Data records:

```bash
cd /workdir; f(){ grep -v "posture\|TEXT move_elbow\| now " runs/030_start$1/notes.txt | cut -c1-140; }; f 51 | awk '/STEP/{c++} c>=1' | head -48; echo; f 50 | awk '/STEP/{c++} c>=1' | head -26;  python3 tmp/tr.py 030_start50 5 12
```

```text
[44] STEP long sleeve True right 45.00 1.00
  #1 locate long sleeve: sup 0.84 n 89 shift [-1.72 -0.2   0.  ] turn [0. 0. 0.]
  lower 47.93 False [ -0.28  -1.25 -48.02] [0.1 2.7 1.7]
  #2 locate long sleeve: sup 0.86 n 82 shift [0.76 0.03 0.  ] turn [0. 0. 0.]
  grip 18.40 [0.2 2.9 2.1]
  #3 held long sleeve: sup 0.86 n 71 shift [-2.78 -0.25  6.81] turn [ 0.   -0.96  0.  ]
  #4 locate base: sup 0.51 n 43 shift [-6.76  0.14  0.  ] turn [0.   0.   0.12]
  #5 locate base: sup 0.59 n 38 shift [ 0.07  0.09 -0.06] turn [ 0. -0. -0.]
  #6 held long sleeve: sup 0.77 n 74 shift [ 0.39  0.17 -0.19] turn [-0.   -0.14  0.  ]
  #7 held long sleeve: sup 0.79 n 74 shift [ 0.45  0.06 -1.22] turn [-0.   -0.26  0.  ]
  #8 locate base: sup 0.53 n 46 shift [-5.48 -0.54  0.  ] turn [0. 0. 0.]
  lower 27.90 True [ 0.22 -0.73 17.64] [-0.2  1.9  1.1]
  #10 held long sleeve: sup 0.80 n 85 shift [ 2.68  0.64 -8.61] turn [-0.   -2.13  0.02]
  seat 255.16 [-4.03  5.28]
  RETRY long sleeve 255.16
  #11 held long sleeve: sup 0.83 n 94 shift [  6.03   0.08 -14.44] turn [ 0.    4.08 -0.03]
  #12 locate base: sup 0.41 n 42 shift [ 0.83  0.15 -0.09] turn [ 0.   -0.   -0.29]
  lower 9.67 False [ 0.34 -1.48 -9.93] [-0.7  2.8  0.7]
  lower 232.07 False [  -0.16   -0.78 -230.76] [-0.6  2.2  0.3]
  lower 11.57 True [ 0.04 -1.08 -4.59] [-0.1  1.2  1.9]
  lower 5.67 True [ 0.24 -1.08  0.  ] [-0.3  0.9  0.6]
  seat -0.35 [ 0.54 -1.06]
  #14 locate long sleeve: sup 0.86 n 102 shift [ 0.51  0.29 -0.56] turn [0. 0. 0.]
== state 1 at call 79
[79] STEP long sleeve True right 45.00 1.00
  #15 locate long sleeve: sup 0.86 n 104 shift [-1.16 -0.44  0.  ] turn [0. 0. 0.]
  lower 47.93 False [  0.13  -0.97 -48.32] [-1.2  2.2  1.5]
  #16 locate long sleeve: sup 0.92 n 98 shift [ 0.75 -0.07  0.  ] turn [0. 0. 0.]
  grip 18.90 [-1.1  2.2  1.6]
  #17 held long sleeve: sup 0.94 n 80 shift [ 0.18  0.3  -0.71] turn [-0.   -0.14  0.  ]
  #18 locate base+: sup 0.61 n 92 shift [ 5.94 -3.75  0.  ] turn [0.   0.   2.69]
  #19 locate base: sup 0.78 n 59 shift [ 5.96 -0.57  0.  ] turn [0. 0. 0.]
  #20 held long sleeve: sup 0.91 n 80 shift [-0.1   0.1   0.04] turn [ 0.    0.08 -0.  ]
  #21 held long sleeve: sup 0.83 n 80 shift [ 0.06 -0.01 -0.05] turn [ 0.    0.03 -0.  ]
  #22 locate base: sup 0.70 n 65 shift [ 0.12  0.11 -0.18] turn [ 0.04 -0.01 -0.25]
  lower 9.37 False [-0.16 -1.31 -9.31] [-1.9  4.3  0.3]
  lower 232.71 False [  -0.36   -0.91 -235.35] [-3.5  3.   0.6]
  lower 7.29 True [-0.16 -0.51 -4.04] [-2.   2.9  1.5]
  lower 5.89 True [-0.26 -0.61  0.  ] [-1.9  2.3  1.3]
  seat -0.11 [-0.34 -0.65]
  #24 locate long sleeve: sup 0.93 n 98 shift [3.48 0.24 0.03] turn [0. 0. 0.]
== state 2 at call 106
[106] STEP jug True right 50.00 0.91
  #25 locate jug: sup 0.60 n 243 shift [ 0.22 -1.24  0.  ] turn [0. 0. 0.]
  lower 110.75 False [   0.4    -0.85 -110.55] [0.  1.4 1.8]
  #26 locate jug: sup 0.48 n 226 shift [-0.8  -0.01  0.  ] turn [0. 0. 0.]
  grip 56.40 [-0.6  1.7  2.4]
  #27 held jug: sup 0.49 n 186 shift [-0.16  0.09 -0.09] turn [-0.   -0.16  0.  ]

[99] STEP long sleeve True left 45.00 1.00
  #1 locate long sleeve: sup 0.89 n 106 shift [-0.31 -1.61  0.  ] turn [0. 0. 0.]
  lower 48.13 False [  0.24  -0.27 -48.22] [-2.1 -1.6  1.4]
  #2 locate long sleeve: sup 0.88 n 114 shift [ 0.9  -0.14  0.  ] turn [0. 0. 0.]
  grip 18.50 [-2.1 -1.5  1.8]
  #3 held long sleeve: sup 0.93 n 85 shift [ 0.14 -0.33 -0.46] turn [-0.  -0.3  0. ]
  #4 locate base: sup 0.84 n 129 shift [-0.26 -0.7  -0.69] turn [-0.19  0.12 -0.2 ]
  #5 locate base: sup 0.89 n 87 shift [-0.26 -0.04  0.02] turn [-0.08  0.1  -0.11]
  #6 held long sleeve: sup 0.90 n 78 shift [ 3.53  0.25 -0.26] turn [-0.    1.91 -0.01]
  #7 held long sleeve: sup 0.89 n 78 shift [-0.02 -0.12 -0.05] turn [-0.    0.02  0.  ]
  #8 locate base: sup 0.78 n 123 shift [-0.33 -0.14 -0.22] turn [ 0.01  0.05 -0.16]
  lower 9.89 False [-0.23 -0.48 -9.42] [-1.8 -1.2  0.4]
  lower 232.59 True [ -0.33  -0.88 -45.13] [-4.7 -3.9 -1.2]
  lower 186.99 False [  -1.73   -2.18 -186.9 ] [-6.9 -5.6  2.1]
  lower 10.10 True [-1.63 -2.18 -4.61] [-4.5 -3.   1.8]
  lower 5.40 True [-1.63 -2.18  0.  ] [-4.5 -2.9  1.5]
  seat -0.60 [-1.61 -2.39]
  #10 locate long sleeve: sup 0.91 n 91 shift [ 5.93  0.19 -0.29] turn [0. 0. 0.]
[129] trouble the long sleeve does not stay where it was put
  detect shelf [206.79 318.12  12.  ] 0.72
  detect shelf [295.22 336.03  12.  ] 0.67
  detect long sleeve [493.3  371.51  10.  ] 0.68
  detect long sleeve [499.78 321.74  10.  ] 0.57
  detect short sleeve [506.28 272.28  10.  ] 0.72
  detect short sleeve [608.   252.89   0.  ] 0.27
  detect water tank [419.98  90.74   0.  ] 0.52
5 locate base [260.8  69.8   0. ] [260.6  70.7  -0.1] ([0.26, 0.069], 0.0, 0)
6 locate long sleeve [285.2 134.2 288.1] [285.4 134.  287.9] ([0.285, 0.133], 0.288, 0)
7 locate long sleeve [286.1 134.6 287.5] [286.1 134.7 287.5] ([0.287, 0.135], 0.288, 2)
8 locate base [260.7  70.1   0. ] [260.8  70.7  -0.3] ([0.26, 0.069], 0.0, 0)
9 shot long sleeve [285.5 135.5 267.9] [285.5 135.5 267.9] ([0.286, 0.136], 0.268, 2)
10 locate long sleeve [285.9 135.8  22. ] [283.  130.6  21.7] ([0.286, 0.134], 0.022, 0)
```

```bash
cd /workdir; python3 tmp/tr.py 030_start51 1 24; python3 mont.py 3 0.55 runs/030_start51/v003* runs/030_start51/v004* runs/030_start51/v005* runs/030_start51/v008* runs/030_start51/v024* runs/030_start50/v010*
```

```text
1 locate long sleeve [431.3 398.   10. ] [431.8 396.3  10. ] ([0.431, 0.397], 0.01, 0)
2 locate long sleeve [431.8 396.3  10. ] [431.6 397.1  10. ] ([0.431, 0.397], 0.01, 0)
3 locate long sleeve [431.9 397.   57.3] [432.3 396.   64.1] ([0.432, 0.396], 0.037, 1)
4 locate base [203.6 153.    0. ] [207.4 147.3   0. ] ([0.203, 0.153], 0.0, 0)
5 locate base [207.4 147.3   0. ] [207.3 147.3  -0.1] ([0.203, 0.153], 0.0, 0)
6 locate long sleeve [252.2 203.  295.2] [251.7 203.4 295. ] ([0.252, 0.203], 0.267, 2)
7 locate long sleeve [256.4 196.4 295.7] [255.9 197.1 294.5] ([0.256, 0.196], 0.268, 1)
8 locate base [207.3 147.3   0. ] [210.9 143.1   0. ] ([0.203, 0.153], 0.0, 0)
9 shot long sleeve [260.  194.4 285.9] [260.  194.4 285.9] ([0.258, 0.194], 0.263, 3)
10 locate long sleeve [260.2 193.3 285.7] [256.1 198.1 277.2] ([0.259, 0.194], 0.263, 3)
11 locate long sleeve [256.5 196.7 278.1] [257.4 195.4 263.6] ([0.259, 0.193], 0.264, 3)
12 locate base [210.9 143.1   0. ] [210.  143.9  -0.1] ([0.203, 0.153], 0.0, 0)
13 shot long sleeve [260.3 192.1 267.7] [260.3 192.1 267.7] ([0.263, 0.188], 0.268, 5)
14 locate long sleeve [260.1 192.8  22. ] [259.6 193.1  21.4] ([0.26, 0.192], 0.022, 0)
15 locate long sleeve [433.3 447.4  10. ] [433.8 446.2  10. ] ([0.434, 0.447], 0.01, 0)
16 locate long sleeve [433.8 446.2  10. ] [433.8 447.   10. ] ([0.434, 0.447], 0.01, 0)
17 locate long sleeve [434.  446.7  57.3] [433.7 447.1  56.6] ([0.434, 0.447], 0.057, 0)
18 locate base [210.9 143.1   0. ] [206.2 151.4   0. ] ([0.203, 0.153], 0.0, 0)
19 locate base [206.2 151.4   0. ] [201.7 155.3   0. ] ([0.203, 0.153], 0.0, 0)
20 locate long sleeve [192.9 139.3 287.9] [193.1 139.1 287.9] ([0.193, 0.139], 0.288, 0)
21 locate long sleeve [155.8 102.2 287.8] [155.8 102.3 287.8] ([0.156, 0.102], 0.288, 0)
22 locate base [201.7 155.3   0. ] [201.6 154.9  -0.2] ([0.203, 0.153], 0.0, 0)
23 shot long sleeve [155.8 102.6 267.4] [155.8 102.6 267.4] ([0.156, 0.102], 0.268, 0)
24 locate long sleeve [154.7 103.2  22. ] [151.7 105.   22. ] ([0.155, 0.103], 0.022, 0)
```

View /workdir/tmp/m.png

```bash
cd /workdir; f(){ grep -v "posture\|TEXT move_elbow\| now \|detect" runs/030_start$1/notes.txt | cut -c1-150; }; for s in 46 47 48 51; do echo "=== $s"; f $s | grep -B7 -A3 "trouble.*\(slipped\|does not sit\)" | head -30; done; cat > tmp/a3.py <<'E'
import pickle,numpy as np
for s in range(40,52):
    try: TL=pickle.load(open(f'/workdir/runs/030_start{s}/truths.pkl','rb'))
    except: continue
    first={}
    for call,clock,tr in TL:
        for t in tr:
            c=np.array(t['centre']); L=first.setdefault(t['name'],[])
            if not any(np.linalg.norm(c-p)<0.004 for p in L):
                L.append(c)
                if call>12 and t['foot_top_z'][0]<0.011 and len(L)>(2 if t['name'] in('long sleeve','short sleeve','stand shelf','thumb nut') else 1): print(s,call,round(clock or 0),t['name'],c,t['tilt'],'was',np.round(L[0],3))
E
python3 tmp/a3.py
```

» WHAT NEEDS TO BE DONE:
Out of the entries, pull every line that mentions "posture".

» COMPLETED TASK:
cd /workdir; f(){ grep -v "posture\|TEXT move_elbow\| now " runs/030_start$1/notes.txt | cut -c1-140; }; f 51 | awk '/STEP/{c++} c>=1' | head -48; echo; f 50 | awk '/STEP/{c++} c>=1' | head -26;  python3 tmp/tr.py 030_start50 5 12
cd /workdir; f(){ grep -v "posture\|TEXT move_elbow\| now \|detect" runs/030_start$1/notes.txt | cut -c1-150; }; for s in 46 47 48 51; do echo "=== $s"; f $s | grep -B7 -A3 "trouble.*\(slipped\|does not sit\)" | head -30; done; cat > tmp/a3.py <<'E'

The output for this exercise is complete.